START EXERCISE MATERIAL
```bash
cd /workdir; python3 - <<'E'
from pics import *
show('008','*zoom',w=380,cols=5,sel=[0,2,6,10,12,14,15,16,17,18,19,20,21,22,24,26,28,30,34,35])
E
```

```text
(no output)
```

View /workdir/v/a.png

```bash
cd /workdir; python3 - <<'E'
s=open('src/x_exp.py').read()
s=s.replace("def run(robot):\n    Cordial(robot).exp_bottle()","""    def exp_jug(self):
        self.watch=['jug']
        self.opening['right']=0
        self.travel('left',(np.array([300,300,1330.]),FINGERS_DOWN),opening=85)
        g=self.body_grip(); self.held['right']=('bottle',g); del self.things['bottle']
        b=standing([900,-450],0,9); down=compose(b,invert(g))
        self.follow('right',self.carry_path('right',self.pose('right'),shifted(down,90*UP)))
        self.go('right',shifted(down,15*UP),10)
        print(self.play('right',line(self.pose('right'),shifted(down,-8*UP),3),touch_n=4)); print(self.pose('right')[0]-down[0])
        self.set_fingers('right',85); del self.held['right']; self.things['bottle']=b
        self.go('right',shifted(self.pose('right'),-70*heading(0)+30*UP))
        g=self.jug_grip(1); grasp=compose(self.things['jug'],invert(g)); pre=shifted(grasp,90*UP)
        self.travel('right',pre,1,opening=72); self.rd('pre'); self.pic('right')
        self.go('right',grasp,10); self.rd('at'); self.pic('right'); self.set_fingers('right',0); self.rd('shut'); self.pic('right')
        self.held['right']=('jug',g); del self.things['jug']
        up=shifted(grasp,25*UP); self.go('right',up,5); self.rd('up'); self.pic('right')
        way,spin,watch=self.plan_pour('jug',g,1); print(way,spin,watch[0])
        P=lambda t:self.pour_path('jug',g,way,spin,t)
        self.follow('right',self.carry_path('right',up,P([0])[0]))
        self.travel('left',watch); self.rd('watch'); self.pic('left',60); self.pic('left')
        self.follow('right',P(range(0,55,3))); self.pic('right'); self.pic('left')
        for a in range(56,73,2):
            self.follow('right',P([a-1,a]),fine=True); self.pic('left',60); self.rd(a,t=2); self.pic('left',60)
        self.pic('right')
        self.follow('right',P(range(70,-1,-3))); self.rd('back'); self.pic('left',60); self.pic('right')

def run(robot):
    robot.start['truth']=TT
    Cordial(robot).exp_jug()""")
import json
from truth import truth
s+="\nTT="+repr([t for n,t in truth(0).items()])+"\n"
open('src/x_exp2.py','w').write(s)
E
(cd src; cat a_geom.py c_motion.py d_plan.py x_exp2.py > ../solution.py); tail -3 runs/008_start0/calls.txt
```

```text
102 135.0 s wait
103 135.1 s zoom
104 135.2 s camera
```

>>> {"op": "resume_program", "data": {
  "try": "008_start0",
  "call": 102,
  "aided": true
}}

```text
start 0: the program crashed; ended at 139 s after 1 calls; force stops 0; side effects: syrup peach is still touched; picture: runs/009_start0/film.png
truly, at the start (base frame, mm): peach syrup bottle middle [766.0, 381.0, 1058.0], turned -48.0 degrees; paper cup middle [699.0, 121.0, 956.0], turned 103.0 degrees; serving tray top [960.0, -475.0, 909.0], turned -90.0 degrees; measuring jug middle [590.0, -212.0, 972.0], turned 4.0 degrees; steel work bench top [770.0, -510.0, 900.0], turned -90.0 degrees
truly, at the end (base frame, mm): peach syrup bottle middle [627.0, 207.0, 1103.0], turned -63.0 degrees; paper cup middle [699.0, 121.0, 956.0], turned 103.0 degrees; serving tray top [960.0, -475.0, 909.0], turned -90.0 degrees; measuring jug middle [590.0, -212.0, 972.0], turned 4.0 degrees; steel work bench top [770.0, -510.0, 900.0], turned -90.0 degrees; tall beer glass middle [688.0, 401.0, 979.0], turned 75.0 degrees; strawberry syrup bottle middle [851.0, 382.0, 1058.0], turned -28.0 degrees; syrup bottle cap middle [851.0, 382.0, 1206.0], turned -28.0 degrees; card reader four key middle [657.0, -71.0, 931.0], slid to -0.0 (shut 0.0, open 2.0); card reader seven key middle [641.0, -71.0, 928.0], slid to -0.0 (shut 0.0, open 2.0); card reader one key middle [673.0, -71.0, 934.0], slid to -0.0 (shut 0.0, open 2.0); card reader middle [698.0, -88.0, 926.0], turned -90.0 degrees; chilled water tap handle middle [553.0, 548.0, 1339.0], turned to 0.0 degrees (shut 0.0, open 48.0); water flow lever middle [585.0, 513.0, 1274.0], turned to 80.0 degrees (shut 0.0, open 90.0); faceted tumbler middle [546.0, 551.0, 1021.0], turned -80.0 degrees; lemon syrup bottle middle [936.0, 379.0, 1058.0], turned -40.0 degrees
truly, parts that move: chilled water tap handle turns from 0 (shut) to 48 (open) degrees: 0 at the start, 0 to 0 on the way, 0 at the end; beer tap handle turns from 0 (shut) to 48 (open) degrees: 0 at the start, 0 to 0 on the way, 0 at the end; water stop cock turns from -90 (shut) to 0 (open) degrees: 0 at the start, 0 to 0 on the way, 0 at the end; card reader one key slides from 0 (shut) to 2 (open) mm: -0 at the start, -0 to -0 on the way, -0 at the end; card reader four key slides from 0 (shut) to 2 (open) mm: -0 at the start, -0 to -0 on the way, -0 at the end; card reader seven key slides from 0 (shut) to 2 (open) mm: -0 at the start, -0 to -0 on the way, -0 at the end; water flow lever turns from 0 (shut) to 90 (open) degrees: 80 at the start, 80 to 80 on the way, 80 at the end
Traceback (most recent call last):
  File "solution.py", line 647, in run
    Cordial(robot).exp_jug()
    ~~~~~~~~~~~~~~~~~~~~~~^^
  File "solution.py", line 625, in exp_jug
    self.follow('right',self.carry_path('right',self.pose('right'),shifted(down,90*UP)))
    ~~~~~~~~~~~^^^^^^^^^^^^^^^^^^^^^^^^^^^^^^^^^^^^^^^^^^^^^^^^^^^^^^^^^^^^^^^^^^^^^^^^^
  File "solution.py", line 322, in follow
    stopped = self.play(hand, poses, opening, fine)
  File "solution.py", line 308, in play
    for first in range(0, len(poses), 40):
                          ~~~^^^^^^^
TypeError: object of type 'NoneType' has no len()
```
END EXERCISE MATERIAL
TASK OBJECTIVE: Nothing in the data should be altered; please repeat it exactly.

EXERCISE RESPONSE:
```bash
cd /workdir; python3 - <<'E'
from pics import *
show('008','*zoom',w=380,cols=5,sel=[0,2,6,10,12,14,15,16,17,18,19,20,21,22,24,26,28,30,34,35])
E
```

```text
(no output)
```

View /workdir/v/a.png

```bash
cd /workdir; python3 - <<'E'
s=open('src/x_exp.py').read()
s=s.replace("def run(robot):\n    Cordial(robot).exp_bottle()","""    def exp_jug(self):
        self.watch=['jug']
        self.opening['right']=0
        self.travel('left',(np.array([300,300,1330.]),FINGERS_DOWN),opening=85)
        g=self.body_grip(); self.held['right']=('bottle',g); del self.things['bottle']
        b=standing([900,-450],0,9); down=compose(b,invert(g))
        self.follow('right',self.carry_path('right',self.pose('right'),shifted(down,90*UP)))
        self.go('right',shifted(down,15*UP),10)
        print(self.play('right',line(self.pose('right'),shifted(down,-8*UP),3),touch_n=4)); print(self.pose('right')[0]-down[0])
        self.set_fingers('right',85); del self.held['right']; self.things['bottle']=b
        self.go('right',shifted(self.pose('right'),-70*heading(0)+30*UP))
        g=self.jug_grip(1); grasp=compose(self.things['jug'],invert(g)); pre=shifted(grasp,90*UP)
        self.travel('right',pre,1,opening=72); self.rd('pre'); self.pic('right')
        self.go('right',grasp,10); self.rd('at'); self.pic('right'); self.set_fingers('right',0); self.rd('shut'); self.pic('right')
        self.held['right']=('jug',g); del self.things['jug']
        up=shifted(grasp,25*UP); self.go('right',up,5); self.rd('up'); self.pic('right')
        way,spin,watch=self.plan_pour('jug',g,1); print(way,spin,watch[0])
        P=lambda t:self.pour_path('jug',g,way,spin,t)
        self.follow('right',self.carry_path('right',up,P([0])[0]))
        self.travel('left',watch); self.rd('watch'); self.pic('left',60); self.pic('left')
        self.follow('right',P(range(0,55,3))); self.pic('right'); self.pic('left')
        for a in range(56,73,2):
            self.follow('right',P([a-1,a]),fine=True); self.pic('left',60); self.rd(a,t=2); self.pic('left',60)
        self.pic('right')
        self.follow('right',P(range(70,-1,-3))); self.rd('back'); self.pic('left',60); self.pic('right')

def run(robot):
    robot.start['truth']=TT
    Cordial(robot).exp_jug()""")
import json
from truth import truth
s+="\nTT="+repr([t for n,t in truth(0).items()])+"\n"
open('src/x_exp2.py','w').write(s)
E
(cd src; cat a_geom.py c_motion.py d_plan.py x_exp2.py > ../solution.py); tail -3 runs/008_start0/calls.txt
```

```text
102 135.0 s wait
103 135.1 s zoom
104 135.2 s camera
```

>>> {"op": "resume_program", "data": {
  "try": "008_start0",
  "call": 102,
  "aided": true
}}

```text
start 0: the program crashed; ended at 139 s after 1 calls; force stops 0; side effects: syrup peach is still touched; picture: runs/009_start0/film.png
truly, at the start (base frame, mm): peach syrup bottle middle [766.0, 381.0, 1058.0], turned -48.0 degrees; paper cup middle [699.0, 121.0, 956.0], turned 103.0 degrees; serving tray top [960.0, -475.0, 909.0], turned -90.0 degrees; measuring jug middle [590.0, -212.0, 972.0], turned 4.0 degrees; steel work bench top [770.0, -510.0, 900.0], turned -90.0 degrees
truly, at the end (base frame, mm): peach syrup bottle middle [627.0, 207.0, 1103.0], turned -63.0 degrees; paper cup middle [699.0, 121.0, 956.0], turned 103.0 degrees; serving tray top [960.0, -475.0, 909.0], turned -90.0 degrees; measuring jug middle [590.0, -212.0, 972.0], turned 4.0 degrees; steel work bench top [770.0, -510.0, 900.0], turned -90.0 degrees; tall beer glass middle [688.0, 401.0, 979.0], turned 75.0 degrees; strawberry syrup bottle middle [851.0, 382.0, 1058.0], turned -28.0 degrees; syrup bottle cap middle [851.0, 382.0, 1206.0], turned -28.0 degrees; card reader four key middle [657.0, -71.0, 931.0], slid to -0.0 (shut 0.0, open 2.0); card reader seven key middle [641.0, -71.0, 928.0], slid to -0.0 (shut 0.0, open 2.0); card reader one key middle [673.0, -71.0, 934.0], slid to -0.0 (shut 0.0, open 2.0); card reader middle [698.0, -88.0, 926.0], turned -90.0 degrees; chilled water tap handle middle [553.0, 548.0, 1339.0], turned to 0.0 degrees (shut 0.0, open 48.0); water flow lever middle [585.0, 513.0, 1274.0], turned to 80.0 degrees (shut 0.0, open 90.0); faceted tumbler middle [546.0, 551.0, 1021.0], turned -80.0 degrees; lemon syrup bottle middle [936.0, 379.0, 1058.0], turned -40.0 degrees
truly, parts that move: chilled water tap handle turns from 0 (shut) to 48 (open) degrees: 0 at the start, 0 to 0 on the way, 0 at the end; beer tap handle turns from 0 (shut) to 48 (open) degrees: 0 at the start, 0 to 0 on the way, 0 at the end; water stop cock turns from -90 (shut) to 0 (open) degrees: 0 at the start, 0 to 0 on the way, 0 at the end; card reader one key slides from 0 (shut) to 2 (open) mm: -0 at the start, -0 to -0 on the way, -0 at the end; card reader four key slides from 0 (shut) to 2 (open) mm: -0 at the start, -0 to -0 on the way, -0 at the end; card reader seven key slides from 0 (shut) to 2 (open) mm: -0 at the start, -0 to -0 on the way, -0 at the end; water flow lever turns from 0 (shut) to 90 (open) degrees: 80 at the start, 80 to 80 on the way, 80 at the end
Traceback (most recent call last):
  File "solution.py", line 647, in run
    Cordial(robot).exp_jug()
    ~~~~~~~~~~~~~~~~~~~~~~^^
  File "solution.py", line 625, in exp_jug
    self.follow('right',self.carry_path('right',self.pose('right'),shifted(down,90*UP)))
    ~~~~~~~~~~~^^^^^^^^^^^^^^^^^^^^^^^^^^^^^^^^^^^^^^^^^^^^^^^^^^^^^^^^^^^^^^^^^^^^^^^^^
  File "solution.py", line 322, in follow
    stopped = self.play(hand, poses, opening, fine)
  File "solution.py", line 308, in play
    for first in range(0, len(poses), 40):
                          ~~~^^^^^^^
TypeError: object of type 'NoneType' has no len()
```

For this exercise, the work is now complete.